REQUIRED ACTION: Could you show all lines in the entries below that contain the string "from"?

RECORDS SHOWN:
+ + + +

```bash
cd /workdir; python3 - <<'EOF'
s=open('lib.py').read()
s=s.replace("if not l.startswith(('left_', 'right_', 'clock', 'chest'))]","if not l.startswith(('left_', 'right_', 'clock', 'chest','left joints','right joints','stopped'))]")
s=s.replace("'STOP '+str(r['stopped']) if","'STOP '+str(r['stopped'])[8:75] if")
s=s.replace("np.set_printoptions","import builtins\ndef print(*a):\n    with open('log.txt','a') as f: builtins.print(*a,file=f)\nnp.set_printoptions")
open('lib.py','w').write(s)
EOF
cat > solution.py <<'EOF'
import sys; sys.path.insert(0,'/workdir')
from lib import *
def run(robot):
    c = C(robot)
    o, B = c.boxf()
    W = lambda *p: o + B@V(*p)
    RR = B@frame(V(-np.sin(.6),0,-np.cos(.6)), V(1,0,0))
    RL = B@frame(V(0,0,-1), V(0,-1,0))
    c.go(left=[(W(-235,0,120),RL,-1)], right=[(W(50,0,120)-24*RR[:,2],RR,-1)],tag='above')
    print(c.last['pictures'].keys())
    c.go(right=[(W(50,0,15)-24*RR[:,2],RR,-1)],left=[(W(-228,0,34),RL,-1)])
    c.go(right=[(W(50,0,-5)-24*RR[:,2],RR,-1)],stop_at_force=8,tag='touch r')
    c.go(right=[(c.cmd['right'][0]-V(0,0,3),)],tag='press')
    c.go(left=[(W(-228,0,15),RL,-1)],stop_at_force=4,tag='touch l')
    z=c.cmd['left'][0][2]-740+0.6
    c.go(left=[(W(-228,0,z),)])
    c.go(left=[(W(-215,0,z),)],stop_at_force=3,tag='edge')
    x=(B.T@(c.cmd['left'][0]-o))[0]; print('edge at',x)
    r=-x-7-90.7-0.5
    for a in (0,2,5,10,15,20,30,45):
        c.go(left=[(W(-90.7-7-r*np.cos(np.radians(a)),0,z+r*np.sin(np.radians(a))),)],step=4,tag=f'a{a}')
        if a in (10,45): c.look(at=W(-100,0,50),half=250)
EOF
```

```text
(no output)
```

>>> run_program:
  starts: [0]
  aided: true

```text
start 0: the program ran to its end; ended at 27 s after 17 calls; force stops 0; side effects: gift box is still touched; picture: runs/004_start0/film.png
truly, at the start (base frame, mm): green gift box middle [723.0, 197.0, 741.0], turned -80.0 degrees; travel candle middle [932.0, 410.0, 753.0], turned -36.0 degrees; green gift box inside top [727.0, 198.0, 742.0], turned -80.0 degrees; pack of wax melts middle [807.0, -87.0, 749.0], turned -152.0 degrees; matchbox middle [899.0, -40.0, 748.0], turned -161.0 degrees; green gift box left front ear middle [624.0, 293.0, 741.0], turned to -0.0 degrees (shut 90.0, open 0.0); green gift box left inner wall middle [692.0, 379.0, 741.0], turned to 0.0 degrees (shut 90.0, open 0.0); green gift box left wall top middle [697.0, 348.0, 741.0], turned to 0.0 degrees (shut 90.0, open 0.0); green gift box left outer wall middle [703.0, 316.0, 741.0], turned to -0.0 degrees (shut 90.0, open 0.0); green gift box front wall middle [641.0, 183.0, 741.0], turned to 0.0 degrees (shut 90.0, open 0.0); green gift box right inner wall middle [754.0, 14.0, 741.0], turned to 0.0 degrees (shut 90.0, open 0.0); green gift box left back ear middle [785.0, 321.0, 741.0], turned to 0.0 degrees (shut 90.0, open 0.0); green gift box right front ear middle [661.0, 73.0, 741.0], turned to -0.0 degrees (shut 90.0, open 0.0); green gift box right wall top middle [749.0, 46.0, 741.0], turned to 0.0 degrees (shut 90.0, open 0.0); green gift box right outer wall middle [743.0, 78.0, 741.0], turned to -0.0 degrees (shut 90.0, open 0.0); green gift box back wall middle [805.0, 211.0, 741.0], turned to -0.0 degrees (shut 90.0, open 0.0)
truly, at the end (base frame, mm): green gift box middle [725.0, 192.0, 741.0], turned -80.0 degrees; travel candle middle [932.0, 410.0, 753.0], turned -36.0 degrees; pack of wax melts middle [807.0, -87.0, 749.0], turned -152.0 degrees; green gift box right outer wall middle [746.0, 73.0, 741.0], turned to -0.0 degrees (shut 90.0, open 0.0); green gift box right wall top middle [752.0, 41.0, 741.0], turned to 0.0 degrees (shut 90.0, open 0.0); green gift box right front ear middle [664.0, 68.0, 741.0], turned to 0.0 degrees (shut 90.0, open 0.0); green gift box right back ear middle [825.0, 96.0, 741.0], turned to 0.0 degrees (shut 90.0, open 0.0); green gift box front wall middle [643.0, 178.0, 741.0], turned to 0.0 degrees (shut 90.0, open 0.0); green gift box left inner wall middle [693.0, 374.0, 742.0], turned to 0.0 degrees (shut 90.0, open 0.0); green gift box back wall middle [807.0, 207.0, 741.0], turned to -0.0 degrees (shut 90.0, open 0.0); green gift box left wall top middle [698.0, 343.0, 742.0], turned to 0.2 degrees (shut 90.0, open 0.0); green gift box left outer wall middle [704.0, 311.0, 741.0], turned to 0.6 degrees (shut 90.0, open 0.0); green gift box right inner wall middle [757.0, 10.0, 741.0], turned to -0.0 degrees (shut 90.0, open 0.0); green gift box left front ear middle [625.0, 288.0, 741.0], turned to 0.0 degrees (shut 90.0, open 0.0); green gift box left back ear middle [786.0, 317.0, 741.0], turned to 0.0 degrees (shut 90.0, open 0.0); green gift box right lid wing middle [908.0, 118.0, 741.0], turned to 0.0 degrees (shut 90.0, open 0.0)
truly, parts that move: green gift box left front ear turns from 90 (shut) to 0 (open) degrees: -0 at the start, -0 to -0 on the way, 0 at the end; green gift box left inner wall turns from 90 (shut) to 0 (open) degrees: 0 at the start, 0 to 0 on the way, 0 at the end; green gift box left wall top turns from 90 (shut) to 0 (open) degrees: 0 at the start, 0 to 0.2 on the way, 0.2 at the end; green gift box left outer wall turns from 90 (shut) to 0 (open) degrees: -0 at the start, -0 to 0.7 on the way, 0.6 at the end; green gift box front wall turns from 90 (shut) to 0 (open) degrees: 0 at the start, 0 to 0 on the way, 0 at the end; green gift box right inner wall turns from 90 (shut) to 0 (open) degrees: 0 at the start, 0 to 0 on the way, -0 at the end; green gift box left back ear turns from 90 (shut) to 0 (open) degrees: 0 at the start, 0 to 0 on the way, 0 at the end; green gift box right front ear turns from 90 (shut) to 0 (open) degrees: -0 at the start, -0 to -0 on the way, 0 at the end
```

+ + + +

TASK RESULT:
from lib import *
truly, parts that move: green gift box left front ear turns from 90 (shut) to 0 (open) degrees: -0 at the start, -0 to -0 on the way, 0 at the end; green gift box left inner wall turns from 90 (shut) to 0 (open) degrees: 0 at the start, 0 to 0 on the way, 0 at the end; green gift box left wall top turns from 90 (shut) to 0 (open) degrees: 0 at the start, 0 to 0.2 on the way, 0.2 at the end; green gift box left outer wall turns from 90 (shut) to 0 (open) degrees: -0 at the start, -0 to 0.7 on the way, 0.6 at the end; green gift box front wall turns from 90 (shut) to 0 (open) degrees: 0 at the start, 0 to 0 on the way, 0 at the end; green gift box right inner wall turns from 90 (shut) to 0 (open) degrees: 0 at the start, 0 to 0 on the way, -0 at the end; green gift box left back ear turns from 90 (shut) to 0 (open) degrees: 0 at the start, 0 to 0 on the way, 0 at the end; green gift box right front ear turns from 90 (shut) to 0 (open) degrees: -0 at the start, -0 to -0 on the way, 0 at the end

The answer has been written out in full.